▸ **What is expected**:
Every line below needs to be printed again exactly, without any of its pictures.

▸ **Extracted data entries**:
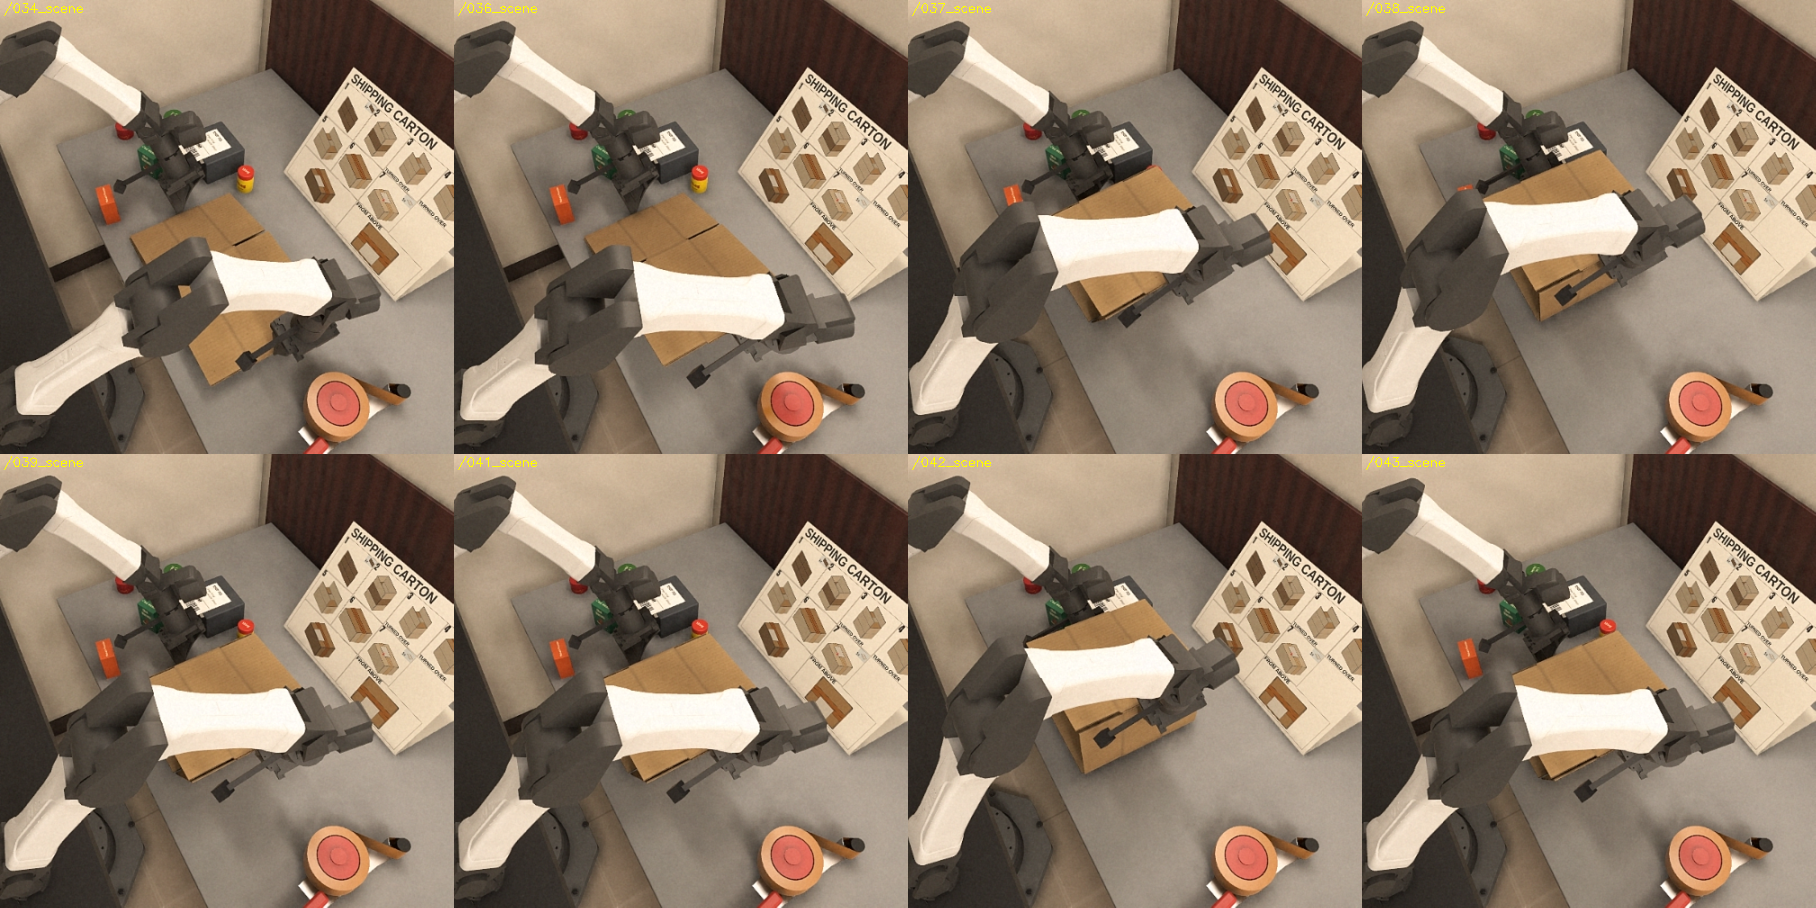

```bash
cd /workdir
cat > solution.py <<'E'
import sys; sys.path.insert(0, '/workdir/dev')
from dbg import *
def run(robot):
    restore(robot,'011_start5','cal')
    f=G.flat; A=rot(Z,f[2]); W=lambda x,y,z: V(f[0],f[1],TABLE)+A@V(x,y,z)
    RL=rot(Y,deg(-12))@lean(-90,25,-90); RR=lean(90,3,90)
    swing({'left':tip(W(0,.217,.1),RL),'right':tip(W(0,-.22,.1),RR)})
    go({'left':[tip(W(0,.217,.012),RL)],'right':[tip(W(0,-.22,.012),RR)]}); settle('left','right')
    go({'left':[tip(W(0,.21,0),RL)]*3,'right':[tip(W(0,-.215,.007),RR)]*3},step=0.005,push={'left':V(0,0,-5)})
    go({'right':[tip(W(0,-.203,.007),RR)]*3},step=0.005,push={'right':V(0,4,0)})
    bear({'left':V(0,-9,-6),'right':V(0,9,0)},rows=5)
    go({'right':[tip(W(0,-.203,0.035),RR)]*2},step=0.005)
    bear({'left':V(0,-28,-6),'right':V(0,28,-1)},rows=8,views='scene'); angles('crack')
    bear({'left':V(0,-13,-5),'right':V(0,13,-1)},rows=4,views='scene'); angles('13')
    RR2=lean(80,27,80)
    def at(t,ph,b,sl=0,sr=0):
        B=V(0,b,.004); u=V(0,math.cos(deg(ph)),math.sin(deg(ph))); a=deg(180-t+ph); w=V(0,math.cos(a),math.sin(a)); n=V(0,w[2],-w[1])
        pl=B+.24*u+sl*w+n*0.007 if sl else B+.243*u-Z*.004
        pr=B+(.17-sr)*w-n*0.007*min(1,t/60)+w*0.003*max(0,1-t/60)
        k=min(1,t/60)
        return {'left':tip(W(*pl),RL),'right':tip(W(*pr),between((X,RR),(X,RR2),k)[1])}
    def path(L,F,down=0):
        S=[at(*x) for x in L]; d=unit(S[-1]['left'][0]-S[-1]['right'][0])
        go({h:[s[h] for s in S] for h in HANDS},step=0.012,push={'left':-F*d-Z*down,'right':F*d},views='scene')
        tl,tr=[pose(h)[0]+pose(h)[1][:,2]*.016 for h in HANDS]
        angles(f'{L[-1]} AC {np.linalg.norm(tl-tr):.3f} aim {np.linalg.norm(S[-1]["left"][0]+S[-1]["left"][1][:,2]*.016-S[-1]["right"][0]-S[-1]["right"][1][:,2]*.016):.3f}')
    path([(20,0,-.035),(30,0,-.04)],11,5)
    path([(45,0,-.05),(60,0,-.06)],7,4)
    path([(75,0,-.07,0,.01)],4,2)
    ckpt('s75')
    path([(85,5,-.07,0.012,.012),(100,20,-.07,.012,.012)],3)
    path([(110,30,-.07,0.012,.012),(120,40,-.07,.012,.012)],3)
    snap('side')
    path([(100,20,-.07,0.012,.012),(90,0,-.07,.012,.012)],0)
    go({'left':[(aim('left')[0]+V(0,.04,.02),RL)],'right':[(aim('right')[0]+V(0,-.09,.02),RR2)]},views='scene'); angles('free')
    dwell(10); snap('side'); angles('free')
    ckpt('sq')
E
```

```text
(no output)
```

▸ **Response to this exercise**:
```bash
cd /workdir
cat > solution.py <<'E'
import sys; sys.path.insert(0, '/workdir/dev')
from dbg import *
def run(robot):
    restore(robot,'011_start5','cal')
    f=G.flat; A=rot(Z,f[2]); W=lambda x,y,z: V(f[0],f[1],TABLE)+A@V(x,y,z)
    RL=rot(Y,deg(-12))@lean(-90,25,-90); RR=lean(90,3,90)
    swing({'left':tip(W(0,.217,.1),RL),'right':tip(W(0,-.22,.1),RR)})
    go({'left':[tip(W(0,.217,.012),RL)],'right':[tip(W(0,-.22,.012),RR)]}); settle('left','right')
    go({'left':[tip(W(0,.21,0),RL)]*3,'right':[tip(W(0,-.215,.007),RR)]*3},step=0.005,push={'left':V(0,0,-5)})
    go({'right':[tip(W(0,-.203,.007),RR)]*3},step=0.005,push={'right':V(0,4,0)})
    bear({'left':V(0,-9,-6),'right':V(0,9,0)},rows=5)
    go({'right':[tip(W(0,-.203,0.035),RR)]*2},step=0.005)
    bear({'left':V(0,-28,-6),'right':V(0,28,-1)},rows=8,views='scene'); angles('crack')
    bear({'left':V(0,-13,-5),'right':V(0,13,-1)},rows=4,views='scene'); angles('13')
    RR2=lean(80,27,80)
    def at(t,ph,b,sl=0,sr=0):
        B=V(0,b,.004); u=V(0,math.cos(deg(ph)),math.sin(deg(ph))); a=deg(180-t+ph); w=V(0,math.cos(a),math.sin(a)); n=V(0,w[2],-w[1])
        pl=B+.24*u+sl*w+n*0.007 if sl else B+.243*u-Z*.004
        pr=B+(.17-sr)*w-n*0.007*min(1,t/60)+w*0.003*max(0,1-t/60)
        k=min(1,t/60)
        return {'left':tip(W(*pl),RL),'right':tip(W(*pr),between((X,RR),(X,RR2),k)[1])}
    def path(L,F,down=0):
        S=[at(*x) for x in L]; d=unit(S[-1]['left'][0]-S[-1]['right'][0])
        go({h:[s[h] for s in S] for h in HANDS},step=0.012,push={'left':-F*d-Z*down,'right':F*d},views='scene')
        tl,tr=[pose(h)[0]+pose(h)[1][:,2]*.016 for h in HANDS]
        angles(f'{L[-1]} AC {np.linalg.norm(tl-tr):.3f} aim {np.linalg.norm(S[-1]["left"][0]+S[-1]["left"][1][:,2]*.016-S[-1]["right"][0]-S[-1]["right"][1][:,2]*.016):.3f}')
    path([(20,0,-.035),(30,0,-.04)],11,5)
    path([(45,0,-.05),(60,0,-.06)],7,4)
    path([(75,0,-.07,0,.01)],4,2)
    ckpt('s75')
    path([(85,5,-.07,0.012,.012),(100,20,-.07,.012,.012)],3)
    path([(110,30,-.07,0.012,.012),(120,40,-.07,.012,.012)],3)
    snap('side')
    path([(100,20,-.07,0.012,.012),(90,0,-.07,.012,.012)],0)
    go({'left':[(aim('left')[0]+V(0,.04,.02),RL)],'right':[(aim('right')[0]+V(0,-.09,.02),RR2)]},views='scene'); angles('free')
    dwell(10); snap('side'); angles('free')
    ckpt('sq')
E
```

```text
(no output)
```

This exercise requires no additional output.